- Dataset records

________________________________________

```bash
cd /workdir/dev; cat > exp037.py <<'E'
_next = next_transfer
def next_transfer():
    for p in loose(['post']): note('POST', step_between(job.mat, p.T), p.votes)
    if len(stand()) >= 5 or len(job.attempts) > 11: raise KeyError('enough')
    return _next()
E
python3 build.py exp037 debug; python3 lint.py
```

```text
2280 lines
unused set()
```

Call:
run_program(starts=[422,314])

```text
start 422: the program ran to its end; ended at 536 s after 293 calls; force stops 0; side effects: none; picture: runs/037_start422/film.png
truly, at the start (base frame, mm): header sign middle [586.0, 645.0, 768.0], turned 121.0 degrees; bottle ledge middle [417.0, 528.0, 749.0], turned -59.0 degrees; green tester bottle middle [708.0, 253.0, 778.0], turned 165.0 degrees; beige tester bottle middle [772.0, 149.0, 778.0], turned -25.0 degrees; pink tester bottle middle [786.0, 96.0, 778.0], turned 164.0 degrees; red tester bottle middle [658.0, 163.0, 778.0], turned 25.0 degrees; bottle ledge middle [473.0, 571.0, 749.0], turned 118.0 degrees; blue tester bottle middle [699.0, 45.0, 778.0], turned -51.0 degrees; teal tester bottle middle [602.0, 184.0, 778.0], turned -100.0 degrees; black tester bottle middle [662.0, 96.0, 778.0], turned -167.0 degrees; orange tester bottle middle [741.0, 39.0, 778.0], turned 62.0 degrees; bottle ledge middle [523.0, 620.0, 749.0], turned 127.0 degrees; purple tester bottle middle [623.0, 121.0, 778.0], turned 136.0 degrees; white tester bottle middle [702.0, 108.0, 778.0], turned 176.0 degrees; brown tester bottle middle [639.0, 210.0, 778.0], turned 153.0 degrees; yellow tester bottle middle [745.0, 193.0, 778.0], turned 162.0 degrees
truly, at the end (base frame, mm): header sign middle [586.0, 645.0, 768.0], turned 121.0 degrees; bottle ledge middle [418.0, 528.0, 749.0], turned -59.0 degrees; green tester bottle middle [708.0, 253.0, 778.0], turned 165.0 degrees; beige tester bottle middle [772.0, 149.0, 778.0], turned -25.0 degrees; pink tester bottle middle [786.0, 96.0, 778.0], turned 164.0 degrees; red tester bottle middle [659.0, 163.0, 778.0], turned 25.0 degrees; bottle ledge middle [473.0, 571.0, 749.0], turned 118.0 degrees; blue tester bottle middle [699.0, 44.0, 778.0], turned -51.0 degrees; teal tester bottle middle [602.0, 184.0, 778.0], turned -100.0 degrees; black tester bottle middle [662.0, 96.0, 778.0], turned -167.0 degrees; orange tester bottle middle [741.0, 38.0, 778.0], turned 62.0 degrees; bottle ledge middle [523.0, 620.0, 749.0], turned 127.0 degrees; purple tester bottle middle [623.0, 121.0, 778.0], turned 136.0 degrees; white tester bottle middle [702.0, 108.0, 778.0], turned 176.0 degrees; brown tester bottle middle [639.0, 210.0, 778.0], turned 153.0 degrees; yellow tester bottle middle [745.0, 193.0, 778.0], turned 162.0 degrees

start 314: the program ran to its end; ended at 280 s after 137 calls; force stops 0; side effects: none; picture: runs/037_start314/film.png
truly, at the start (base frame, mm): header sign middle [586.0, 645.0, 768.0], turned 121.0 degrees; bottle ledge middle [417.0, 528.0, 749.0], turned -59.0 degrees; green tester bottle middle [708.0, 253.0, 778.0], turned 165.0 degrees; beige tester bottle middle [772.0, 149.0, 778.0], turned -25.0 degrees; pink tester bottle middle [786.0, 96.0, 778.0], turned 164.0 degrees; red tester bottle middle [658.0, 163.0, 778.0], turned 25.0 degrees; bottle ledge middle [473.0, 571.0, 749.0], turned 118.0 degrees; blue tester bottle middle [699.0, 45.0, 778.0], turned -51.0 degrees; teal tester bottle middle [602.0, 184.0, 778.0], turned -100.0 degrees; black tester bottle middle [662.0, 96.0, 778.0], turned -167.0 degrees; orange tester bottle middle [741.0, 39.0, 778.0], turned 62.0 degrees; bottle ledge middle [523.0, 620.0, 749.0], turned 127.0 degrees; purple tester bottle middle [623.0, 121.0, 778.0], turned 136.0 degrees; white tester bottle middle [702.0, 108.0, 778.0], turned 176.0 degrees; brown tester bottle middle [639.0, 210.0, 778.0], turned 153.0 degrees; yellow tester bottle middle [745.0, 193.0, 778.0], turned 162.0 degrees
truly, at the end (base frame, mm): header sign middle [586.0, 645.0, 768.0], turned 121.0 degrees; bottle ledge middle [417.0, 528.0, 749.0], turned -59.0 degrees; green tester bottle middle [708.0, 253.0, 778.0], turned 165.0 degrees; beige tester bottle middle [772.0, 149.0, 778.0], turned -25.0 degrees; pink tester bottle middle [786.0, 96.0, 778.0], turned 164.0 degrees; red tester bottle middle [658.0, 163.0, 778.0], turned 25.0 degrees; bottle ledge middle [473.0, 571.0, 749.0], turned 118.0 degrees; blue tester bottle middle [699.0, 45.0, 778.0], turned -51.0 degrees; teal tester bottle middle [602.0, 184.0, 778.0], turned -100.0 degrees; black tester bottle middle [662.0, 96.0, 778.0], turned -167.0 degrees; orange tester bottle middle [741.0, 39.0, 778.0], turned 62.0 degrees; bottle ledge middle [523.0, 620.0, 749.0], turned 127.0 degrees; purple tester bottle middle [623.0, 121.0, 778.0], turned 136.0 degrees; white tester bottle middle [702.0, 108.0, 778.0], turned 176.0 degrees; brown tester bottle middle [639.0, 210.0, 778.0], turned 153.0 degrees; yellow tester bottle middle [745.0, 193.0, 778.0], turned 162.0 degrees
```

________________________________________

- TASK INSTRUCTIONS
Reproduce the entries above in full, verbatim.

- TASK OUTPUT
```bash
cd /workdir/dev; cat > exp037.py <<'E'
_next = next_transfer
def next_transfer():
    for p in loose(['post']): note('POST', step_between(job.mat, p.T), p.votes)
    if len(stand()) >= 5 or len(job.attempts) > 11: raise KeyError('enough')
    return _next()
E
python3 build.py exp037 debug; python3 lint.py
```

```text
2280 lines
unused set()
```

Call:
run_program(starts=[422,314])

```text
start 422: the program ran to its end; ended at 536 s after 293 calls; force stops 0; side effects: none; picture: runs/037_start422/film.png
truly, at the start (base frame, mm): header sign middle [586.0, 645.0, 768.0], turned 121.0 degrees; bottle ledge middle [417.0, 528.0, 749.0], turned -59.0 degrees; green tester bottle middle [708.0, 253.0, 778.0], turned 165.0 degrees; beige tester bottle middle [772.0, 149.0, 778.0], turned -25.0 degrees; pink tester bottle middle [786.0, 96.0, 778.0], turned 164.0 degrees; red tester bottle middle [658.0, 163.0, 778.0], turned 25.0 degrees; bottle ledge middle [473.0, 571.0, 749.0], turned 118.0 degrees; blue tester bottle middle [699.0, 45.0, 778.0], turned -51.0 degrees; teal tester bottle middle [602.0, 184.0, 778.0], turned -100.0 degrees; black tester bottle middle [662.0, 96.0, 778.0], turned -167.0 degrees; orange tester bottle middle [741.0, 39.0, 778.0], turned 62.0 degrees; bottle ledge middle [523.0, 620.0, 749.0], turned 127.0 degrees; purple tester bottle middle [623.0, 121.0, 778.0], turned 136.0 degrees; white tester bottle middle [702.0, 108.0, 778.0], turned 176.0 degrees; brown tester bottle middle [639.0, 210.0, 778.0], turned 153.0 degrees; yellow tester bottle middle [745.0, 193.0, 778.0], turned 162.0 degrees
truly, at the end (base frame, mm): header sign middle [586.0, 645.0, 768.0], turned 121.0 degrees; bottle ledge middle [418.0, 528.0, 749.0], turned -59.0 degrees; green tester bottle middle [708.0, 253.0, 778.0], turned 165.0 degrees; beige tester bottle middle [772.0, 149.0, 778.0], turned -25.0 degrees; pink tester bottle middle [786.0, 96.0, 778.0], turned 164.0 degrees; red tester bottle middle [659.0, 163.0, 778.0], turned 25.0 degrees; bottle ledge middle [473.0, 571.0, 749.0], turned 118.0 degrees; blue tester bottle middle [699.0, 44.0, 778.0], turned -51.0 degrees; teal tester bottle middle [602.0, 184.0, 778.0], turned -100.0 degrees; black tester bottle middle [662.0, 96.0, 778.0], turned -167.0 degrees; orange tester bottle middle [741.0, 38.0, 778.0], turned 62.0 degrees; bottle ledge middle [523.0, 620.0, 749.0], turned 127.0 degrees; purple tester bottle middle [623.0, 121.0, 778.0], turned 136.0 degrees; white tester bottle middle [702.0, 108.0, 778.0], turned 176.0 degrees; brown tester bottle middle [639.0, 210.0, 778.0], turned 153.0 degrees; yellow tester bottle middle [745.0, 193.0, 778.0], turned 162.0 degrees

start 314: the program ran to its end; ended at 280 s after 137 calls; force stops 0; side effects: none; picture: runs/037_start314/film.png
truly, at the start (base frame, mm): header sign middle [586.0, 645.0, 768.0], turned 121.0 degrees; bottle ledge middle [417.0, 528.0, 749.0], turned -59.0 degrees; green tester bottle middle [708.0, 253.0, 778.0], turned 165.0 degrees; beige tester bottle middle [772.0, 149.0, 778.0], turned -25.0 degrees; pink tester bottle middle [786.0, 96.0, 778.0], turned 164.0 degrees; red tester bottle middle [658.0, 163.0, 778.0], turned 25.0 degrees; bottle ledge middle [473.0, 571.0, 749.0], turned 118.0 degrees; blue tester bottle middle [699.0, 45.0, 778.0], turned -51.0 degrees; teal tester bottle middle [602.0, 184.0, 778.0], turned -100.0 degrees; black tester bottle middle [662.0, 96.0, 778.0], turned -167.0 degrees; orange tester bottle middle [741.0, 39.0, 778.0], turned 62.0 degrees; bottle ledge middle [523.0, 620.0, 749.0], turned 127.0 degrees; purple tester bottle middle [623.0, 121.0, 778.0], turned 136.0 degrees; white tester bottle middle [702.0, 108.0, 778.0], turned 176.0 degrees; brown tester bottle middle [639.0, 210.0, 778.0], turned 153.0 degrees; yellow tester bottle middle [745.0, 193.0, 778.0], turned 162.0 degrees
truly, at the end (base frame, mm): header sign middle [586.0, 645.0, 768.0], turned 121.0 degrees; bottle ledge middle [417.0, 528.0, 749.0], turned -59.0 degrees; green tester bottle middle [708.0, 253.0, 778.0], turned 165.0 degrees; beige tester bottle middle [772.0, 149.0, 778.0], turned -25.0 degrees; pink tester bottle middle [786.0, 96.0, 778.0], turned 164.0 degrees; red tester bottle middle [658.0, 163.0, 778.0], turned 25.0 degrees; bottle ledge middle [473.0, 571.0, 749.0], turned 118.0 degrees; blue tester bottle middle [699.0, 45.0, 778.0], turned -51.0 degrees; teal tester bottle middle [602.0, 184.0, 778.0], turned -100.0 degrees; black tester bottle middle [662.0, 96.0, 778.0], turned -167.0 degrees; orange tester bottle middle [741.0, 39.0, 778.0], turned 62.0 degrees; bottle ledge middle [523.0, 620.0, 749.0], turned 127.0 degrees; purple tester bottle middle [623.0, 121.0, 778.0], turned 136.0 degrees; white tester bottle middle [702.0, 108.0, 778.0], turned 176.0 degrees; brown tester bottle middle [639.0, 210.0, 778.0], turned 153.0 degrees; yellow tester bottle middle [745.0, 193.0, 778.0], turned 162.0 degrees
```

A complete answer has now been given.